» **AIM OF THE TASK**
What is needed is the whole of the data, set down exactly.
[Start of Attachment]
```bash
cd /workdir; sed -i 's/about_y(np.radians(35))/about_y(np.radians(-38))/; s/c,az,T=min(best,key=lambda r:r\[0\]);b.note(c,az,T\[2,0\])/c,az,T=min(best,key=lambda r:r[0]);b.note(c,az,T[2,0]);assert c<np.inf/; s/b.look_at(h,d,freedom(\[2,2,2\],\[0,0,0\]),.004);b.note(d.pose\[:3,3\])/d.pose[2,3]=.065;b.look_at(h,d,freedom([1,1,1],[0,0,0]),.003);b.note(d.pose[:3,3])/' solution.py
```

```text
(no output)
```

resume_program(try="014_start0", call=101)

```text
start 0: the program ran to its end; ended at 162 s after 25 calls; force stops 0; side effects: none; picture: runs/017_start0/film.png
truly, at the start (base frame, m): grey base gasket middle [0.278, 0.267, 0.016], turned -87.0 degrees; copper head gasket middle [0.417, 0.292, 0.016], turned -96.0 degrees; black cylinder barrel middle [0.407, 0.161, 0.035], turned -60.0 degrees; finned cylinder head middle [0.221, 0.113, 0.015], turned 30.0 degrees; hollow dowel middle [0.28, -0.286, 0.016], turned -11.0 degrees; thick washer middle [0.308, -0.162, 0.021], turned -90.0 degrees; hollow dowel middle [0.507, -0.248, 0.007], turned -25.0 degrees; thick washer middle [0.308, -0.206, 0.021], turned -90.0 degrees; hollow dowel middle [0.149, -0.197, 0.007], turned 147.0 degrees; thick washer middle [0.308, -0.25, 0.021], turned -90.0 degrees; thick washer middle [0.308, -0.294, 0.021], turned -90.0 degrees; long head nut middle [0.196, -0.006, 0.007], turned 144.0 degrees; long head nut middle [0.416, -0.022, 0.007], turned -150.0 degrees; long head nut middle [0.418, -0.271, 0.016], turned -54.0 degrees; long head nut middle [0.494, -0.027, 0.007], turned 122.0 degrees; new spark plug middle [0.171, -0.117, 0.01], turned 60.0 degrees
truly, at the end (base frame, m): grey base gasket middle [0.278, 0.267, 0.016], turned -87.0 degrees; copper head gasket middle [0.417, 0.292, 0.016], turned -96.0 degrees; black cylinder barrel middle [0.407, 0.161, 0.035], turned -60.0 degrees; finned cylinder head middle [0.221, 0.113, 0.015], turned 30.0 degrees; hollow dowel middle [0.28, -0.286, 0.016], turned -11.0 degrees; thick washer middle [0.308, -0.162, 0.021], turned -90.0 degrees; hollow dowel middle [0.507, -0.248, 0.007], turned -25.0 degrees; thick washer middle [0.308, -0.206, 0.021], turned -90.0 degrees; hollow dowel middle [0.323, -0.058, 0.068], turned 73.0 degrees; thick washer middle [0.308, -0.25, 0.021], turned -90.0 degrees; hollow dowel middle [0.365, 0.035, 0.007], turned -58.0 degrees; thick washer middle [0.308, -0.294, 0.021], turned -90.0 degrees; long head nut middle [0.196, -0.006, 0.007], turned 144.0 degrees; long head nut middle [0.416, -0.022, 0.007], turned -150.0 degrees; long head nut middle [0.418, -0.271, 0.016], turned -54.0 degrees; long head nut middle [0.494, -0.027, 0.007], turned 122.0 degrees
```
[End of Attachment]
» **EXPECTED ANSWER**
```bash
cd /workdir; sed -i 's/about_y(np.radians(35))/about_y(np.radians(-38))/; s/c,az,T=min(best,key=lambda r:r\[0\]);b.note(c,az,T\[2,0\])/c,az,T=min(best,key=lambda r:r[0]);b.note(c,az,T[2,0]);assert c<np.inf/; s/b.look_at(h,d,freedom(\[2,2,2\],\[0,0,0\]),.004);b.note(d.pose\[:3,3\])/d.pose[2,3]=.065;b.look_at(h,d,freedom([1,1,1],[0,0,0]),.003);b.note(d.pose[:3,3])/' solution.py
```

```text
(no output)
```

resume_program(try="014_start0", call=101)

```text
start 0: the program ran to its end; ended at 162 s after 25 calls; force stops 0; side effects: none; picture: runs/017_start0/film.png
truly, at the start (base frame, m): grey base gasket middle [0.278, 0.267, 0.016], turned -87.0 degrees; copper head gasket middle [0.417, 0.292, 0.016], turned -96.0 degrees; black cylinder barrel middle [0.407, 0.161, 0.035], turned -60.0 degrees; finned cylinder head middle [0.221, 0.113, 0.015], turned 30.0 degrees; hollow dowel middle [0.28, -0.286, 0.016], turned -11.0 degrees; thick washer middle [0.308, -0.162, 0.021], turned -90.0 degrees; hollow dowel middle [0.507, -0.248, 0.007], turned -25.0 degrees; thick washer middle [0.308, -0.206, 0.021], turned -90.0 degrees; hollow dowel middle [0.149, -0.197, 0.007], turned 147.0 degrees; thick washer middle [0.308, -0.25, 0.021], turned -90.0 degrees; thick washer middle [0.308, -0.294, 0.021], turned -90.0 degrees; long head nut middle [0.196, -0.006, 0.007], turned 144.0 degrees; long head nut middle [0.416, -0.022, 0.007], turned -150.0 degrees; long head nut middle [0.418, -0.271, 0.016], turned -54.0 degrees; long head nut middle [0.494, -0.027, 0.007], turned 122.0 degrees; new spark plug middle [0.171, -0.117, 0.01], turned 60.0 degrees
truly, at the end (base frame, m): grey base gasket middle [0.278, 0.267, 0.016], turned -87.0 degrees; copper head gasket middle [0.417, 0.292, 0.016], turned -96.0 degrees; black cylinder barrel middle [0.407, 0.161, 0.035], turned -60.0 degrees; finned cylinder head middle [0.221, 0.113, 0.015], turned 30.0 degrees; hollow dowel middle [0.28, -0.286, 0.016], turned -11.0 degrees; thick washer middle [0.308, -0.162, 0.021], turned -90.0 degrees; hollow dowel middle [0.507, -0.248, 0.007], turned -25.0 degrees; thick washer middle [0.308, -0.206, 0.021], turned -90.0 degrees; hollow dowel middle [0.323, -0.058, 0.068], turned 73.0 degrees; thick washer middle [0.308, -0.25, 0.021], turned -90.0 degrees; hollow dowel middle [0.365, 0.035, 0.007], turned -58.0 degrees; thick washer middle [0.308, -0.294, 0.021], turned -90.0 degrees; long head nut middle [0.196, -0.006, 0.007], turned 144.0 degrees; long head nut middle [0.416, -0.022, 0.007], turned -150.0 degrees; long head nut middle [0.418, -0.271, 0.016], turned -54.0 degrees; long head nut middle [0.494, -0.027, 0.007], turned 122.0 degrees
```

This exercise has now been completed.